2 Click competitor name to see calculations.


Net Operating Assets
There is a fluctuating trend in net operating assets over the analyzed period. The value decreased significantly from 19,960 million US dollars at the end of 2021 to 13,204 million US dollars by the end of 2022. This was followed by a moderate recovery to 16,432 million US dollars at the end of 2023, and then a substantial increase reaching 24,761 million US dollars by the end of 2024. The overall change indicates variability with a strong upward movement in the last recorded period.

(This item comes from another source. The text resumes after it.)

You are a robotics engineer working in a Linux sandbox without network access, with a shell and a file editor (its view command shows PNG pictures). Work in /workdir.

Cash-flow-statement-based Aggregate Accruals
The aggregate accruals show a pronounced volatility throughout the reported years. Starting with a positive figure of 1,150 million US dollars in 2021, there is a dramatic shift to a large negative value of -8,146 million US dollars in 2022. The figure then rebounds to positive 1,528 million US dollars in 2023 and rises further to 5,896 million US dollars in 2024. This suggests a period of significant accrual adjustments negatively impacting 2022, followed by recovery and growth in subsequent years.
Cash-flow-statement-based Accruals Ratio
The accruals ratio displays a pattern consistent with aggregate accruals, reflecting the degree of accruals relative to cash flow. Initially, the ratio was positive at 6.66% in 2021, dropped sharply to a negative -49.13% in 2022, signaling possible deteriorations in earnings quality or cash flow issues. It recovered to 10.31% in 2023 and further increased to 28.63% by 2024. The positive trend in the last two years suggests improving accrual quality and potentially stronger cash flow management.